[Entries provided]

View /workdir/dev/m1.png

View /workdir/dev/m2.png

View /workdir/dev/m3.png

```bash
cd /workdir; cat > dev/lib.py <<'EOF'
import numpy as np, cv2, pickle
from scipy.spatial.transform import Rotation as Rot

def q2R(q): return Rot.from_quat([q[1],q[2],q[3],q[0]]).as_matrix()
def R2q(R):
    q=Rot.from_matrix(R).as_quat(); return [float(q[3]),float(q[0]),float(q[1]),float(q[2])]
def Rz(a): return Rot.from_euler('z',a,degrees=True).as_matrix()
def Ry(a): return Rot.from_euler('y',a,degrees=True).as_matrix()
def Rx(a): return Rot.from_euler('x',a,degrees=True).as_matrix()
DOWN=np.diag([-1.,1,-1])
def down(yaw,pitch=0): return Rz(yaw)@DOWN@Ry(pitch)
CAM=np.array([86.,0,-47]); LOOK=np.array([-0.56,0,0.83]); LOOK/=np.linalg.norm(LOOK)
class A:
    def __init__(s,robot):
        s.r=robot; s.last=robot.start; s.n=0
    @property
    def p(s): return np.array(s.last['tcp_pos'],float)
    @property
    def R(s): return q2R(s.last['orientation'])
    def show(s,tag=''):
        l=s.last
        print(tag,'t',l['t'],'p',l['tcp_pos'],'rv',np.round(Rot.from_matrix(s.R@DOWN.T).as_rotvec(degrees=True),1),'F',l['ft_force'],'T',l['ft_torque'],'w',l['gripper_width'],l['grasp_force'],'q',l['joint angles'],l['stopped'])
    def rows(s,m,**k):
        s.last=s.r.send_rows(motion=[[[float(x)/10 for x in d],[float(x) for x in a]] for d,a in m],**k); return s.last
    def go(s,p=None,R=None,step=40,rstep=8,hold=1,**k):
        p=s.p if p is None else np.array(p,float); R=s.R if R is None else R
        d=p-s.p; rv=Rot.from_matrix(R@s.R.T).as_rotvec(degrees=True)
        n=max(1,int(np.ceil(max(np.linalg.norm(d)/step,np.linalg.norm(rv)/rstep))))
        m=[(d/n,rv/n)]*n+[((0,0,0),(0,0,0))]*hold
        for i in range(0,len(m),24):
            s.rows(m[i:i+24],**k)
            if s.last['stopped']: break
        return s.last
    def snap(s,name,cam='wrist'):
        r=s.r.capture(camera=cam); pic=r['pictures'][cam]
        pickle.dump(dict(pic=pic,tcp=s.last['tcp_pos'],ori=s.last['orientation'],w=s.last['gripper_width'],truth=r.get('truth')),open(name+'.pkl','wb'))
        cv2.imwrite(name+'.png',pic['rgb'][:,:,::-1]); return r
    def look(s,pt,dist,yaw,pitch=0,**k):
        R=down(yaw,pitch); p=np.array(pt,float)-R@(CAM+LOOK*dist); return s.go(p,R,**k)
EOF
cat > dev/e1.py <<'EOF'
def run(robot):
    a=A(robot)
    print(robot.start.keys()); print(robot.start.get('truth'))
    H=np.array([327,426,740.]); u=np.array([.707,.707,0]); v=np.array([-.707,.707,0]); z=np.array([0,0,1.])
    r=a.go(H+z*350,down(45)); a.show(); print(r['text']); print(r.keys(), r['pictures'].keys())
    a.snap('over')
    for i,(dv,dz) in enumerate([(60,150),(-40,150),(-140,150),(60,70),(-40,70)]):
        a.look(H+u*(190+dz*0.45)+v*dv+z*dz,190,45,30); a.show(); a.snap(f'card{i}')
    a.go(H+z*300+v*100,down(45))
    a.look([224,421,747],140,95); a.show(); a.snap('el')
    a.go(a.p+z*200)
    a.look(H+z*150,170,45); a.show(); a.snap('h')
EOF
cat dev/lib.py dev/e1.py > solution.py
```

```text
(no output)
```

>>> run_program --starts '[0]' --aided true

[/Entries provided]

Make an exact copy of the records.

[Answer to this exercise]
View /workdir/dev/m1.png

View /workdir/dev/m2.png

View /workdir/dev/m3.png

```bash
cd /workdir; cat > dev/lib.py <<'EOF'
import numpy as np, cv2, pickle
from scipy.spatial.transform import Rotation as Rot

def q2R(q): return Rot.from_quat([q[1],q[2],q[3],q[0]]).as_matrix()
def R2q(R):
    q=Rot.from_matrix(R).as_quat(); return [float(q[3]),float(q[0]),float(q[1]),float(q[2])]
def Rz(a): return Rot.from_euler('z',a,degrees=True).as_matrix()
def Ry(a): return Rot.from_euler('y',a,degrees=True).as_matrix()
def Rx(a): return Rot.from_euler('x',a,degrees=True).as_matrix()
DOWN=np.diag([-1.,1,-1])
def down(yaw,pitch=0): return Rz(yaw)@DOWN@Ry(pitch)
CAM=np.array([86.,0,-47]); LOOK=np.array([-0.56,0,0.83]); LOOK/=np.linalg.norm(LOOK)
class A:
    def __init__(s,robot):
        s.r=robot; s.last=robot.start; s.n=0
    @property
    def p(s): return np.array(s.last['tcp_pos'],float)
    @property
    def R(s): return q2R(s.last['orientation'])
    def show(s,tag=''):
        l=s.last
        print(tag,'t',l['t'],'p',l['tcp_pos'],'rv',np.round(Rot.from_matrix(s.R@DOWN.T).as_rotvec(degrees=True),1),'F',l['ft_force'],'T',l['ft_torque'],'w',l['gripper_width'],l['grasp_force'],'q',l['joint angles'],l['stopped'])
    def rows(s,m,**k):
        s.last=s.r.send_rows(motion=[[[float(x)/10 for x in d],[float(x) for x in a]] for d,a in m],**k); return s.last
    def go(s,p=None,R=None,step=40,rstep=8,hold=1,**k):
        p=s.p if p is None else np.array(p,float); R=s.R if R is None else R
        d=p-s.p; rv=Rot.from_matrix(R@s.R.T).as_rotvec(degrees=True)
        n=max(1,int(np.ceil(max(np.linalg.norm(d)/step,np.linalg.norm(rv)/rstep))))
        m=[(d/n,rv/n)]*n+[((0,0,0),(0,0,0))]*hold
        for i in range(0,len(m),24):
            s.rows(m[i:i+24],**k)
            if s.last['stopped']: break
        return s.last
    def snap(s,name,cam='wrist'):
        r=s.r.capture(camera=cam); pic=r['pictures'][cam]
        pickle.dump(dict(pic=pic,tcp=s.last['tcp_pos'],ori=s.last['orientation'],w=s.last['gripper_width'],truth=r.get('truth')),open(name+'.pkl','wb'))
        cv2.imwrite(name+'.png',pic['rgb'][:,:,::-1]); return r
    def look(s,pt,dist,yaw,pitch=0,**k):
        R=down(yaw,pitch); p=np.array(pt,float)-R@(CAM+LOOK*dist); return s.go(p,R,**k)
EOF
cat > dev/e1.py <<'EOF'
def run(robot):
    a=A(robot)
    print(robot.start.keys()); print(robot.start.get('truth'))
    H=np.array([327,426,740.]); u=np.array([.707,.707,0]); v=np.array([-.707,.707,0]); z=np.array([0,0,1.])
    r=a.go(H+z*350,down(45)); a.show(); print(r['text']); print(r.keys(), r['pictures'].keys())
    a.snap('over')
    for i,(dv,dz) in enumerate([(60,150),(-40,150),(-140,150),(60,70),(-40,70)]):
        a.look(H+u*(190+dz*0.45)+v*dv+z*dz,190,45,30); a.show(); a.snap(f'card{i}')
    a.go(H+z*300+v*100,down(45))
    a.look([224,421,747],140,95); a.show(); a.snap('el')
    a.go(a.p+z*200)
    a.look(H+z*150,170,45); a.show(); a.snap('h')
EOF
cat dev/lib.py dev/e1.py > solution.py
```

```text
(no output)
```

>>> run_program --starts '[0]' --aided true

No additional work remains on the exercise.